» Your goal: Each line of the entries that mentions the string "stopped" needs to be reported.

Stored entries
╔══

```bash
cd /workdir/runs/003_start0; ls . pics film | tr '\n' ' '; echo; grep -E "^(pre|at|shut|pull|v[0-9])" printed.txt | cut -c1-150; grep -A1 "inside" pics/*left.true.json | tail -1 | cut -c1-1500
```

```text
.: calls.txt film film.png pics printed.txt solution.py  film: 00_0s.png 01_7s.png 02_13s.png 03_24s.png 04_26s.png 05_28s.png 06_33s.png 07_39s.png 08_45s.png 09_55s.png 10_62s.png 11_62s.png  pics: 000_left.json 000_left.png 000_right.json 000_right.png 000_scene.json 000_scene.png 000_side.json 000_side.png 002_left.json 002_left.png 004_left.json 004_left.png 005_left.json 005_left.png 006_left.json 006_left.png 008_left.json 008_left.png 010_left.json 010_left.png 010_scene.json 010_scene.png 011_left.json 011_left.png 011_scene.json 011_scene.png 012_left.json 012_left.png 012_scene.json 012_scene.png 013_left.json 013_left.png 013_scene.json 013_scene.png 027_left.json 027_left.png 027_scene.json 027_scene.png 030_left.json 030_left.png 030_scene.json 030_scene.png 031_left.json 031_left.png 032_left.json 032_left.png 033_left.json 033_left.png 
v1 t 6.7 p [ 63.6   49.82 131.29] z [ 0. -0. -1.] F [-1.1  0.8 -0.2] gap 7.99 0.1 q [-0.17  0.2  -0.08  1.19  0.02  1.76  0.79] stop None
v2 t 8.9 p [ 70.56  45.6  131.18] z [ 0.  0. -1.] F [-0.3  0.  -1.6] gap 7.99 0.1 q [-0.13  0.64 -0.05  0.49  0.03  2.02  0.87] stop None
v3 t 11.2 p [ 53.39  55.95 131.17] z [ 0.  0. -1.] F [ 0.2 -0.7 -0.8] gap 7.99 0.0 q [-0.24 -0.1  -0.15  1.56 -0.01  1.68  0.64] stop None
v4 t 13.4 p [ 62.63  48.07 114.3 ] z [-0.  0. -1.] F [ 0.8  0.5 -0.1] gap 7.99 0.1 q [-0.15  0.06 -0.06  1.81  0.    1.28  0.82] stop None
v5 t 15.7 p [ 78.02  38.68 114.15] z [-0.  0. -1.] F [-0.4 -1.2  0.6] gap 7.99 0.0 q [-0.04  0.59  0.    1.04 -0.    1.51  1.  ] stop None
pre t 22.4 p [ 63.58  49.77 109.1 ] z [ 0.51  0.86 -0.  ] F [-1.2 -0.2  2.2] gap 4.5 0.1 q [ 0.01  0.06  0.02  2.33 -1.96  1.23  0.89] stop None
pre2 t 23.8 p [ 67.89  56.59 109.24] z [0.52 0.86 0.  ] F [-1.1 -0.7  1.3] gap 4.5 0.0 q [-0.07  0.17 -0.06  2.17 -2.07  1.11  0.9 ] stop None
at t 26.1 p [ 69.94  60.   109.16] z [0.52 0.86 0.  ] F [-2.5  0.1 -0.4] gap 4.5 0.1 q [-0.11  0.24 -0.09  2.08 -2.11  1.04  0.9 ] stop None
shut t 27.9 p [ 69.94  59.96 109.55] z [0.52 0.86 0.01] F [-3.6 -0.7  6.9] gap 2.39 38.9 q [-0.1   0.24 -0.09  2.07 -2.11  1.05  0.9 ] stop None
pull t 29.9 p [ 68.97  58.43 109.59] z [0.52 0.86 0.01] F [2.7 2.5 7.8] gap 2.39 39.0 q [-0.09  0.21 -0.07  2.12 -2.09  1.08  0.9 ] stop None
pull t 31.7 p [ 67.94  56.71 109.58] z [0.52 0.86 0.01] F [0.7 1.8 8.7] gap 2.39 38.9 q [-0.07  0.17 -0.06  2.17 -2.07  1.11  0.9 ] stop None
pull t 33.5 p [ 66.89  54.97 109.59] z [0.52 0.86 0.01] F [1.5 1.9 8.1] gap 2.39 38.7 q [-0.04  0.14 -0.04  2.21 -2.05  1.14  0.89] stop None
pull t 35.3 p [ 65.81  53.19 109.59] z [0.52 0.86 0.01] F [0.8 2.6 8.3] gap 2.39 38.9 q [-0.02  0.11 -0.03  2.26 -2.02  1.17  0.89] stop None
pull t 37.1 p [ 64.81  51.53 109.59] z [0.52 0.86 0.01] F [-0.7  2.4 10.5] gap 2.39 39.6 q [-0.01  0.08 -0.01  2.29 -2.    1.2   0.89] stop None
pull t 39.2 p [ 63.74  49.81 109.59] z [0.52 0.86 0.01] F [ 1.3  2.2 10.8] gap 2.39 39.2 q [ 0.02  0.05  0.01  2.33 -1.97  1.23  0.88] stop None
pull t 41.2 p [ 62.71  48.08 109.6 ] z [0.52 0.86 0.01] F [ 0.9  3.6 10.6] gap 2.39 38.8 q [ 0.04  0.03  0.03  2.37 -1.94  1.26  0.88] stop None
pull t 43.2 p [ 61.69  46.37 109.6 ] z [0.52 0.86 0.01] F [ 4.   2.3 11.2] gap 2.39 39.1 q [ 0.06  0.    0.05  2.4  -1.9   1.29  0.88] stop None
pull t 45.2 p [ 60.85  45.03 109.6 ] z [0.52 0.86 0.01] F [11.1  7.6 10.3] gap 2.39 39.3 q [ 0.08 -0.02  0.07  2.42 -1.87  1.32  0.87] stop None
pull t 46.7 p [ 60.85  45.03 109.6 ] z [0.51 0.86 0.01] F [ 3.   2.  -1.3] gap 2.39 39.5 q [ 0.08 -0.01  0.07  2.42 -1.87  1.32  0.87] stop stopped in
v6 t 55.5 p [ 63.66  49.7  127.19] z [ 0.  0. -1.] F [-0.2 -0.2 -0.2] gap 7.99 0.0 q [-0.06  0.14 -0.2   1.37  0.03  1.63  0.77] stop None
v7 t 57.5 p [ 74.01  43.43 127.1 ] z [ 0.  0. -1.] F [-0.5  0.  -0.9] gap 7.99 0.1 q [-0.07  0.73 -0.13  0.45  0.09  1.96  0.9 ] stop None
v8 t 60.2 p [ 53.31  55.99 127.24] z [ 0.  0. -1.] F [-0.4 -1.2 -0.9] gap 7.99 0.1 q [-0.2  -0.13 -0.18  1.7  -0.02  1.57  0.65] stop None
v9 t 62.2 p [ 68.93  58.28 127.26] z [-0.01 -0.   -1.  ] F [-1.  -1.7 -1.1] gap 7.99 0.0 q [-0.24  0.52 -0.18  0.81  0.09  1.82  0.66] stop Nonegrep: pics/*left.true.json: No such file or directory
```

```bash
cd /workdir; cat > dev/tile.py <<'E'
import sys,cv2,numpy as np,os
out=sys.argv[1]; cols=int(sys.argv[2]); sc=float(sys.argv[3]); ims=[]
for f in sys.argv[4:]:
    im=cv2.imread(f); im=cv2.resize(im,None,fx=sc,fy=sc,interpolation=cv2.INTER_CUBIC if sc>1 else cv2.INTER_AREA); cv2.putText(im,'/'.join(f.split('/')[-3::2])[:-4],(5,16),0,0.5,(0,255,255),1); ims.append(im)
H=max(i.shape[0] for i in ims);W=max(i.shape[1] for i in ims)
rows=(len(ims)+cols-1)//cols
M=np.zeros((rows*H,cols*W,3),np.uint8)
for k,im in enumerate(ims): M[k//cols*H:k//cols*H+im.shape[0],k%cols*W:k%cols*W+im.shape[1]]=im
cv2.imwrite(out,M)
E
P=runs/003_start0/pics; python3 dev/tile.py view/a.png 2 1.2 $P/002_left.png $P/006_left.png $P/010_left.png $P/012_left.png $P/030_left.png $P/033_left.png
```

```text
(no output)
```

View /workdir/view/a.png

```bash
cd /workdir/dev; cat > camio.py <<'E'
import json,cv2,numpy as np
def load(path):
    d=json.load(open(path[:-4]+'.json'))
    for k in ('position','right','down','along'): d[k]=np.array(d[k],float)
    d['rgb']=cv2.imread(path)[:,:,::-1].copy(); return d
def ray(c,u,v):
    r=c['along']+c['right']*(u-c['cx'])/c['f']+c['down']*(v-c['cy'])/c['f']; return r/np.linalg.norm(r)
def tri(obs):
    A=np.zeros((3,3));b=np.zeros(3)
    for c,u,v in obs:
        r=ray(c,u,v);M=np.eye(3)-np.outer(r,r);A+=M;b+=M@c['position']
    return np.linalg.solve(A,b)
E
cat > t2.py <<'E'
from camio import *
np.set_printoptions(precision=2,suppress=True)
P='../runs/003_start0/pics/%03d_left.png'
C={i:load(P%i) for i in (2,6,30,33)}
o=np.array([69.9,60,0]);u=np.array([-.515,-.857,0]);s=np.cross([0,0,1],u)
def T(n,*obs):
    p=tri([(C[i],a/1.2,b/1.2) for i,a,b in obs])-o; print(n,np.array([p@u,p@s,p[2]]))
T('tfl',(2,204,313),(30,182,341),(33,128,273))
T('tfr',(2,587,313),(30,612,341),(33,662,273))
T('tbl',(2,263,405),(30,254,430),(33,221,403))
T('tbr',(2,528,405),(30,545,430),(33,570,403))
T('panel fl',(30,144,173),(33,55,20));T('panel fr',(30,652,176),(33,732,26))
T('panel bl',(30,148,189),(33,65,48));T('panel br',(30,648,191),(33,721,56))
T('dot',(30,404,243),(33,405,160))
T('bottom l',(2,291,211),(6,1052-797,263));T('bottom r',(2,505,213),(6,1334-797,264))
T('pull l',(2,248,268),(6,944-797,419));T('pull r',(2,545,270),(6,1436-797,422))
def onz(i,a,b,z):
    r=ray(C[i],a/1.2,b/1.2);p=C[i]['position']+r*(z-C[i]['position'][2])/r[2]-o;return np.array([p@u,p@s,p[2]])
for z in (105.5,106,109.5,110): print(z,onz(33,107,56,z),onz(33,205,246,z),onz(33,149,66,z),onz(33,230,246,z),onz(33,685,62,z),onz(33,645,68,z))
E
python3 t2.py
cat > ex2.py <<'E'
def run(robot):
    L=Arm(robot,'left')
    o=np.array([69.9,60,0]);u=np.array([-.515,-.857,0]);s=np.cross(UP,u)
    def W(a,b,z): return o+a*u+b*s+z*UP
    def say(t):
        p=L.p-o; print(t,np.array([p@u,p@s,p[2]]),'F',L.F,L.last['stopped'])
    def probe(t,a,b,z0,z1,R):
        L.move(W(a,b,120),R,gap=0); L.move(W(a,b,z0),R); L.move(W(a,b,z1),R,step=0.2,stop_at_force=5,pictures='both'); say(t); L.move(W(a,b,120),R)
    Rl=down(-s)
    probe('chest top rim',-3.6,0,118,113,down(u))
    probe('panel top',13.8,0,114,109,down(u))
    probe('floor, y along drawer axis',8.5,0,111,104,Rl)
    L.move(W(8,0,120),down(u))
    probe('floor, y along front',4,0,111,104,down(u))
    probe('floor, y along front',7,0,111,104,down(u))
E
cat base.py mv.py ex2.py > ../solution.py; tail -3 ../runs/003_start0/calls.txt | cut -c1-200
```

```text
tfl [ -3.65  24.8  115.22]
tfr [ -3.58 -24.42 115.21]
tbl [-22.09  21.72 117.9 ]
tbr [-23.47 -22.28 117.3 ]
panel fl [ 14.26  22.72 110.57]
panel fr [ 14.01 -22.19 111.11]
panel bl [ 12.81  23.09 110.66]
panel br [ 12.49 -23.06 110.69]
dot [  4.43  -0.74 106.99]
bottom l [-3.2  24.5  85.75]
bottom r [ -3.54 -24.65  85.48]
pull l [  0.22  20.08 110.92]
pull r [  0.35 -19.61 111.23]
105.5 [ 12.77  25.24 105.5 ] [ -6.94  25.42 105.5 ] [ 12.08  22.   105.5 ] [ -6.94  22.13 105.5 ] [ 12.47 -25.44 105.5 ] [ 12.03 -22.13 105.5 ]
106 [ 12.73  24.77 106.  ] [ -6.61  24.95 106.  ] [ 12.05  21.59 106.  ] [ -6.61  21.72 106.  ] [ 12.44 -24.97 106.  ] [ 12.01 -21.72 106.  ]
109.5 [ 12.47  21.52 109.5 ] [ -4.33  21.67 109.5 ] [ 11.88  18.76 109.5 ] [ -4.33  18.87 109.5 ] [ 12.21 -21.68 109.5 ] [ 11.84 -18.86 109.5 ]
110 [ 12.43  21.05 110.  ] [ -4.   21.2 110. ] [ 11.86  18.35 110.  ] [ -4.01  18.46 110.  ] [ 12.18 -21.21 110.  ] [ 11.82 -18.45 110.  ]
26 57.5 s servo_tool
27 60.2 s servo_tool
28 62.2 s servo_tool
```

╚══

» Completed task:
pull t 46.7 p [ 60.85  45.03 109.6 ] z [0.51 0.86 0.01] F [ 3.   2.  -1.3] gap 2.39 39.5 q [ 0.08 -0.01  0.07  2.42 -1.87  1.32  0.87] stop stopped in
        p=L.p-o; print(t,np.array([p@u,p@s,p[2]]),'F',L.F,L.last['stopped'])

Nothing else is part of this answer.